Filter transformation

The filter transformation is used in the context of the filter design to implement electronic filters between different filter types such as low-pass filters , high-pass filters or band-pass filters .

General

Electronic filters are designed using a desired transfer function H (s). The Butterworth filters , Tschebyscheff filters , Bessel filters or Cauer filters are examples of the usual transfer functions, which are used in particular for analog, time-continuous filters in different filter orders .

For dimensioning, a general prototype filter is usually assumed in the form of a standardized low-pass filter. During normalization, which is used to design the filter design independently of specific frequency values, all frequency-dependent parameters are related to the cut-off frequency of the prototype filter . In this simplified form, the filter parameters of the transfer function, which in analog filters are described by the values of electrical components such as resistors , capacitors and coils , can be specified in general in the form of tables or stored in databases.

For the implementation of a concrete filter in the form of an electrical circuit , the dimensioned prototype filter is denormalized and the filter is transformed into the final filter type. Since low-pass filters are mostly used as prototype filters in the filter tables, the transformation from the low-pass to the high-pass and the band-pass or bandstop is particularly important. However, like any transformation, the transformation can also take place in the opposite direction. The filter transformations are also used in an adapted form in the context of time-discrete digital filters. In particular when analog filter circuits are simulated in the context of digital signal processing, such as in the case of wave digital filters .

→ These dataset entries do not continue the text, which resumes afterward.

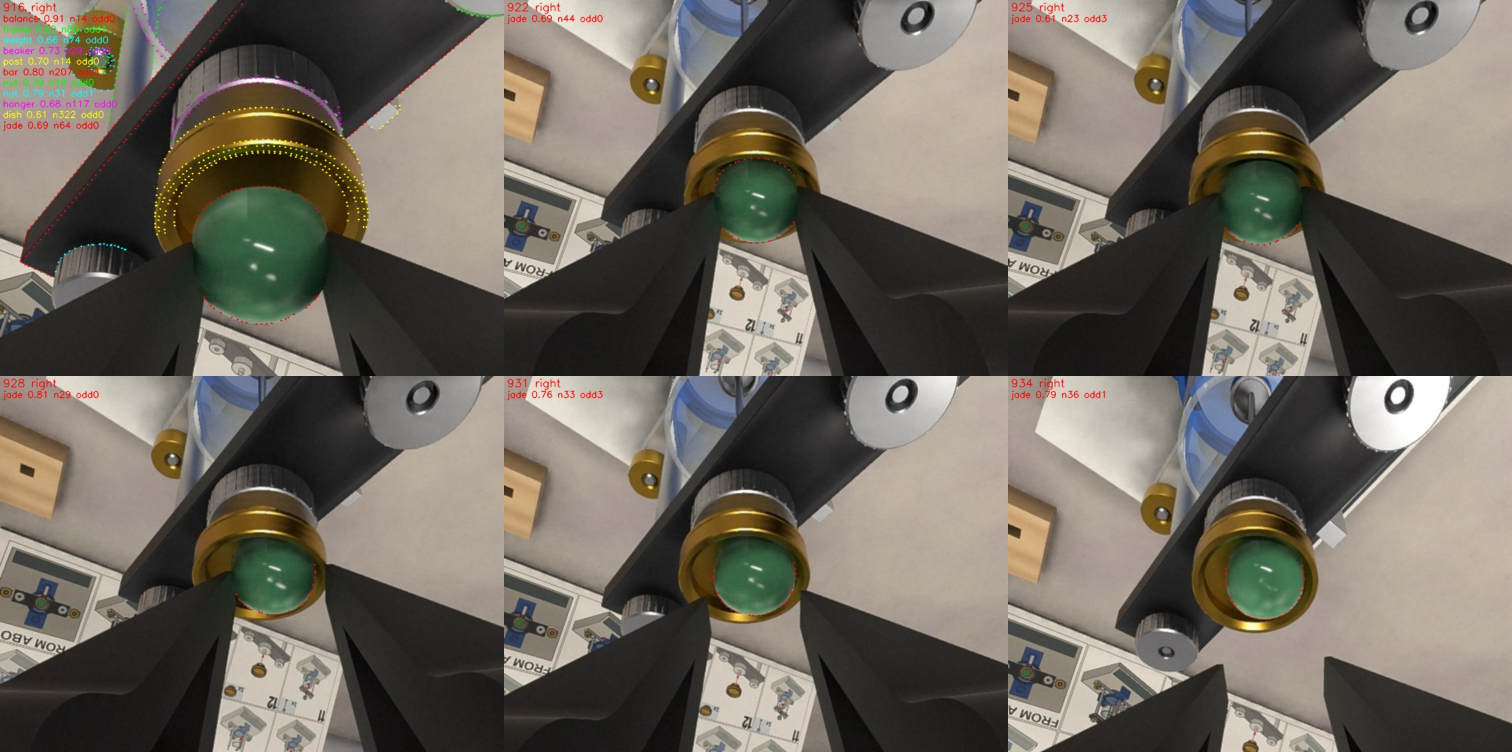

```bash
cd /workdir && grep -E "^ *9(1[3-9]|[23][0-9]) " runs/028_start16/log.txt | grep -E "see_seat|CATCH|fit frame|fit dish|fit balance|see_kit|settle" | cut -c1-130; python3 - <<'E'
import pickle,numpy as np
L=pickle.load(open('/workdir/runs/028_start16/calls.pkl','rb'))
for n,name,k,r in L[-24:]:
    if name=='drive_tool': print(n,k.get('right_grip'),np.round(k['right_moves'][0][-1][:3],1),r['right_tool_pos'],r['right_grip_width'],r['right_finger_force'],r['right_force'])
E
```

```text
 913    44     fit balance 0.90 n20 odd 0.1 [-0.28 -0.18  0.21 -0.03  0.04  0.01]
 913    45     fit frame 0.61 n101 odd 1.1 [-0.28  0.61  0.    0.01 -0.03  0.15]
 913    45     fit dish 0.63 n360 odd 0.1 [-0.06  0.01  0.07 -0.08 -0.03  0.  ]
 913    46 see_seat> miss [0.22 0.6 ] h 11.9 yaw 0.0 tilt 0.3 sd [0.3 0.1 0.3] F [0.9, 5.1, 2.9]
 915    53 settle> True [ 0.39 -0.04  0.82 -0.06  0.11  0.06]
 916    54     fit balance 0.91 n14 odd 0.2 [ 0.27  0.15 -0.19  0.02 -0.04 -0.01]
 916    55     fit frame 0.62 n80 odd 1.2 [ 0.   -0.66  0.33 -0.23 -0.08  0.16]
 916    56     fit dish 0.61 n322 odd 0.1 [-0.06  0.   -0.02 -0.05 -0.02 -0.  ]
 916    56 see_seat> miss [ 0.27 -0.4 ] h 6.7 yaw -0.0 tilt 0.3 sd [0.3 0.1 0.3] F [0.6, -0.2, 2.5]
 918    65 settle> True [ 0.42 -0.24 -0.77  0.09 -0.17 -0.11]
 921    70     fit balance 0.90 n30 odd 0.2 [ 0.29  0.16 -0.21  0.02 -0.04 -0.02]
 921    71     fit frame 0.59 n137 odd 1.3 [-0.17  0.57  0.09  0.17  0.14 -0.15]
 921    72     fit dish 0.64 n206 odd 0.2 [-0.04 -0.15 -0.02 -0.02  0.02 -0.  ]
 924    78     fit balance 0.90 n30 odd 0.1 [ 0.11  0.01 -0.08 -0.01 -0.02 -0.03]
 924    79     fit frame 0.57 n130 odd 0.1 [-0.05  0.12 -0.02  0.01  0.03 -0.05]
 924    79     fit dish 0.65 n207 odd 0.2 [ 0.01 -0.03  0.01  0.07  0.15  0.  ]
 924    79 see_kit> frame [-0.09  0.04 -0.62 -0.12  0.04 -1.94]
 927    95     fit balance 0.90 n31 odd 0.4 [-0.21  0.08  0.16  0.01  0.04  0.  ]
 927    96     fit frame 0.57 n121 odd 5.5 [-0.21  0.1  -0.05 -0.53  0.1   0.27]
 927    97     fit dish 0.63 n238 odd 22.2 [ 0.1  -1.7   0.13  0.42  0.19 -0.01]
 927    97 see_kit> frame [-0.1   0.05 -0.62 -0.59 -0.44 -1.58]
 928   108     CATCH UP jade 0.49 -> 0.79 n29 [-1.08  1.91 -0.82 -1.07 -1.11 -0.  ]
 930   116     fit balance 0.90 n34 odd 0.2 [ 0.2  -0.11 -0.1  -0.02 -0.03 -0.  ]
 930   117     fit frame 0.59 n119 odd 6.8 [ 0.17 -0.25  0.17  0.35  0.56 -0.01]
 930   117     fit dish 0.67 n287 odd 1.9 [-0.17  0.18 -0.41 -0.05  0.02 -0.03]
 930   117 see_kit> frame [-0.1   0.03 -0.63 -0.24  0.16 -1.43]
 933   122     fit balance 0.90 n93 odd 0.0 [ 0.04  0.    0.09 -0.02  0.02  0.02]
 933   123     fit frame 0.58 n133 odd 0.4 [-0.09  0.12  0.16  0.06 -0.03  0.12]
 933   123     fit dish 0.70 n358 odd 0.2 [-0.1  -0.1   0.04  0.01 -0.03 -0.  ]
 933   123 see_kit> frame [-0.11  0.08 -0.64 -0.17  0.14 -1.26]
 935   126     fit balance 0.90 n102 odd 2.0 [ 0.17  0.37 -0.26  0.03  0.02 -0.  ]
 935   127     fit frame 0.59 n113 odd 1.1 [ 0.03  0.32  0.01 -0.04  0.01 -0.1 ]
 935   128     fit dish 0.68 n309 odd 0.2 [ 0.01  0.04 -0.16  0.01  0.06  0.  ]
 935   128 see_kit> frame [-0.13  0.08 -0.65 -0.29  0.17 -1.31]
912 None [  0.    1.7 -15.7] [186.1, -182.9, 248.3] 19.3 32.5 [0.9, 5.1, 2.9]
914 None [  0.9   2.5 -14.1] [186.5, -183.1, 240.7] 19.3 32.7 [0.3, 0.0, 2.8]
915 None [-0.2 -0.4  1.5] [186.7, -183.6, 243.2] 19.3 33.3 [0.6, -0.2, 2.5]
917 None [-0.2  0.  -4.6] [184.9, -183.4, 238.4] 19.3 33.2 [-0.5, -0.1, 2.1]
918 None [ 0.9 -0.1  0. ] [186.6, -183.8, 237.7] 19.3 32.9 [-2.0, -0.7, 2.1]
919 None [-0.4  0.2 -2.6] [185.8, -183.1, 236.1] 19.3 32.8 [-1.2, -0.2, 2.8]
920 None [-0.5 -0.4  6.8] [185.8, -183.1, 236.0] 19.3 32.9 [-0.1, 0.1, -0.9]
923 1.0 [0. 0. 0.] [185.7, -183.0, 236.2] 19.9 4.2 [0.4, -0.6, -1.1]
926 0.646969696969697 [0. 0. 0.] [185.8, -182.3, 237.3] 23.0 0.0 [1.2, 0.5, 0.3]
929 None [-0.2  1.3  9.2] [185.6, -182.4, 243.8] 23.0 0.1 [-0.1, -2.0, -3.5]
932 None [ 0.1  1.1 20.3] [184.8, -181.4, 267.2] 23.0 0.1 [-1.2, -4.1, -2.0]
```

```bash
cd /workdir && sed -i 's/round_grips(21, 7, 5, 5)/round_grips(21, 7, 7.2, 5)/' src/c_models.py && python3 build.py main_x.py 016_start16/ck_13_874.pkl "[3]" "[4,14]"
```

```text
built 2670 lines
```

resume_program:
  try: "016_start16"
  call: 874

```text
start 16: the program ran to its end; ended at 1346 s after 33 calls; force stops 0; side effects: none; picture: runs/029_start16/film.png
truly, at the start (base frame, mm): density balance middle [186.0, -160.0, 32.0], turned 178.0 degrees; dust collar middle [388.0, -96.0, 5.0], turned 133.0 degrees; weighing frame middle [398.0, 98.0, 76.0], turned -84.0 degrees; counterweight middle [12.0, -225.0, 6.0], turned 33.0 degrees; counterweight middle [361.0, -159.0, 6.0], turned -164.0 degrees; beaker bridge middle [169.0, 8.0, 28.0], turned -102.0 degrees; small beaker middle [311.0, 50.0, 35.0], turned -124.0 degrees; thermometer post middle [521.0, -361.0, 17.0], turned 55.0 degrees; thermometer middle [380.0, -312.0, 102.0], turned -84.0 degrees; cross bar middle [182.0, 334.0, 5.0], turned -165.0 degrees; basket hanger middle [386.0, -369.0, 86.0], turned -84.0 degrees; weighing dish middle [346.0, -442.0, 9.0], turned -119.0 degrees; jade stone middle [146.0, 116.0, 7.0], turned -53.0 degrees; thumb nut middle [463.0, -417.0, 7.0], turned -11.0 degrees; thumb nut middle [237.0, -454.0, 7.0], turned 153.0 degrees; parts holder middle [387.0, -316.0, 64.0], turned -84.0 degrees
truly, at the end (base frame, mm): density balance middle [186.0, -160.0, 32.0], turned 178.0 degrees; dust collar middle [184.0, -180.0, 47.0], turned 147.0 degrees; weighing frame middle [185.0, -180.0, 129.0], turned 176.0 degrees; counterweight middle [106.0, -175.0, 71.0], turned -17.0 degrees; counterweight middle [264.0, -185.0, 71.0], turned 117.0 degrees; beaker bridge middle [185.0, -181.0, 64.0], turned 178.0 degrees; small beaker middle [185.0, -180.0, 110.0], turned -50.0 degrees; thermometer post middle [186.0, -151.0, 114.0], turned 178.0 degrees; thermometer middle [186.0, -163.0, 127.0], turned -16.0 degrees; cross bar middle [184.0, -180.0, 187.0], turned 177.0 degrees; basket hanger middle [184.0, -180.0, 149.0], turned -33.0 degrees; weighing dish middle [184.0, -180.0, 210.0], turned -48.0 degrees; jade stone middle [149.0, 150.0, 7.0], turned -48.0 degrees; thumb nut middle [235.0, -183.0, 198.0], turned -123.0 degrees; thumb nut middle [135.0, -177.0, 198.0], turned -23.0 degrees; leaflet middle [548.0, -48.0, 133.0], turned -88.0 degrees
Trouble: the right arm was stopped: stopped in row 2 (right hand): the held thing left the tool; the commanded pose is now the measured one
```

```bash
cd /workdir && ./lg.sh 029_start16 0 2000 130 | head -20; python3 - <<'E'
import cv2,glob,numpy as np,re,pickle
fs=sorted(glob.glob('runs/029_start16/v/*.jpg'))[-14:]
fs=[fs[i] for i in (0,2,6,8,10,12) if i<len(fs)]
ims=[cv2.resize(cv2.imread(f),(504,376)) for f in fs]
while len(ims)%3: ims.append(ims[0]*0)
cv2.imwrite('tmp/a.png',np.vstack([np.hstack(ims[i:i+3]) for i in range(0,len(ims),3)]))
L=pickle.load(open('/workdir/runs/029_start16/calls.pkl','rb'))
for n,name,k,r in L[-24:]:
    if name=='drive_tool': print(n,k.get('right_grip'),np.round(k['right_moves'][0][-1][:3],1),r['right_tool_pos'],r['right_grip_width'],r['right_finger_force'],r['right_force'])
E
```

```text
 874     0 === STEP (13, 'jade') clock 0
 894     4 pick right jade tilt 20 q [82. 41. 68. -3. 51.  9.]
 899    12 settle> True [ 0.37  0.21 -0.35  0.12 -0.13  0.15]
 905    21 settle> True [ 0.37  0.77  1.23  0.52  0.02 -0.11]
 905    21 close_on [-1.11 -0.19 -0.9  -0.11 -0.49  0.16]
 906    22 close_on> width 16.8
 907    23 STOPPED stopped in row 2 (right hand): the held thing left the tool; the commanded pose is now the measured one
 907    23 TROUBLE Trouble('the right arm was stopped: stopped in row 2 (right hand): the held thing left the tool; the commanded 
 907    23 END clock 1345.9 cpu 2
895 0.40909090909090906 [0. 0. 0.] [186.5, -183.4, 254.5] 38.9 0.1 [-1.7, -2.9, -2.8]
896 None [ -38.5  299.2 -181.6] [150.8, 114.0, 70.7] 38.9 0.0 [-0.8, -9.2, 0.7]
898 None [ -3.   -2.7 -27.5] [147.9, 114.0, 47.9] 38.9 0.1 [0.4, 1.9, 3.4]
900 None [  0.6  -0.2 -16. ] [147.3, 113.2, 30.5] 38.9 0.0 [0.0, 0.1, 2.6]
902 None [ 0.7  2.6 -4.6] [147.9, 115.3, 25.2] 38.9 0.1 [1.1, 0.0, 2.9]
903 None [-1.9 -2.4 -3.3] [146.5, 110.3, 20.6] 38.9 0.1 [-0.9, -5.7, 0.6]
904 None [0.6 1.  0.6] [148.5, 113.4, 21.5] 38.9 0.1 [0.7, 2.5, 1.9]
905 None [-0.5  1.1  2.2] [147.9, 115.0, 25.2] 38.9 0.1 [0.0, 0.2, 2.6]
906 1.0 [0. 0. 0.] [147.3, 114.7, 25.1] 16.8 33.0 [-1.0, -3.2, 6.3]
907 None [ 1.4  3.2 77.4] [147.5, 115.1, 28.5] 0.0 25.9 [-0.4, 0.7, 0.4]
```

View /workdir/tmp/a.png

Low-pass-high-pass transformation

Properties of the TP-HP transformation

The low-pass-high-pass transformation (TP-HP) is used to convert any low-pass into a high-pass. The transfer function H _HP (s ′) is formed from the transfer function of the low-pass filter H _TP (s ) by the following substitution:

{\ displaystyle s' = {\ frac {1} {s}}}

with s = jω or s ′ = jω ′ as parameters of the angular frequency . In the electrical circuit, this implementation means that the standardized components such as capacitors C and coils L , which characterize the pole or zero positions , are interchanged:

{\ displaystyle R = R ', \ qquad L = {\ frac {1} {C'}}, \ qquad C = {\ frac {1} {L '}}}

Low-pass-band-pass transformation

Properties of the TP-BP transformation

The low-pass-band-pass transformation (TP-BP) is used to convert any low-pass into a band-pass. The absolute frequency response of the low-pass filter is mirrored on a logarithmic frequency scale at the center frequency of the band-pass filter. The order is thus doubled by the TP-BP transformation and only symmetrical bandpass filters with an even filter order are possible.

The transfer function H _BP (s ′) is formed from the transfer function of the low-pass filter H _TP (s) with the following transformation :

{\ displaystyle s' = {\ frac {1} {2 \ pi B}} \ left (s + {\ frac {1} {s}} \ right)}

with the parameter B which describes the bandwidth of the bandpass. In the electrical circuit, this implementation means, as shown in the adjacent figure, that the standardized capacitors C of the low-pass filter are implemented in series resonant circuits and coils L in parallel resonant circuits in the bandpass filter.

Special transformations such as the Zdunek filter transformation exist for asymmetrical bandpass filters .

Low pass bandstop transformation

The low-pass bandstop transformation (TP-BS) can be viewed as a combination of the TP-HP and TP-BP transformation: The application of the TP-BP transformation to a high-pass filter results in a bandstop.

Summarized from the transfer function of the low-pass filter H _TP (s), the following transformation is used to form the transfer function H _BS (s ′) of the bandstop filter, the parameter B of the bandwidth is identical to that of the TP-BP transformation:

{\ displaystyle s' = {\ frac {2 \ pi B} {\ left (s + {\ frac {1} {s}} \ right)}}}

literature

Ulrich Tietze, Christoph Schenk: Semiconductor circuit technology . 12th edition. Springer, Berlin 2002, ISBN 3-540-42849-6 .
Fred H. Irons: Active Filters for Integrated Circuit Applications . Artech House, 2005, ISBN 1-58053-896-7 .

Individual evidence

^ Rudolf Saal, Walter Entenmann: Handbook for the filter design . 2nd Edition. Hüthig, 1988, ISBN 3-7785-1558-6 (filter tables).
↑ W. Winkelnkemper: Unsymmetrical bandpass and bandstop digital filters . IEEE Electronics Letters, 5, 23rd Edition, 1969, pp. 585 to 586 ( ieee.org [PDF]).

[1] Rudolf Saal, Walter Entenmann: Handbook for the filter design . 2nd Edition. Hüthig, 1988, ISBN 3-7785-1558-6 (filter tables).

[2] W. Winkelnkemper: Unsymmetrical bandpass and bandstop digital filters . IEEE Electronics Letters, 5, 23rd Edition, 1969, pp. 585 to 586 ( ieee.org [PDF]).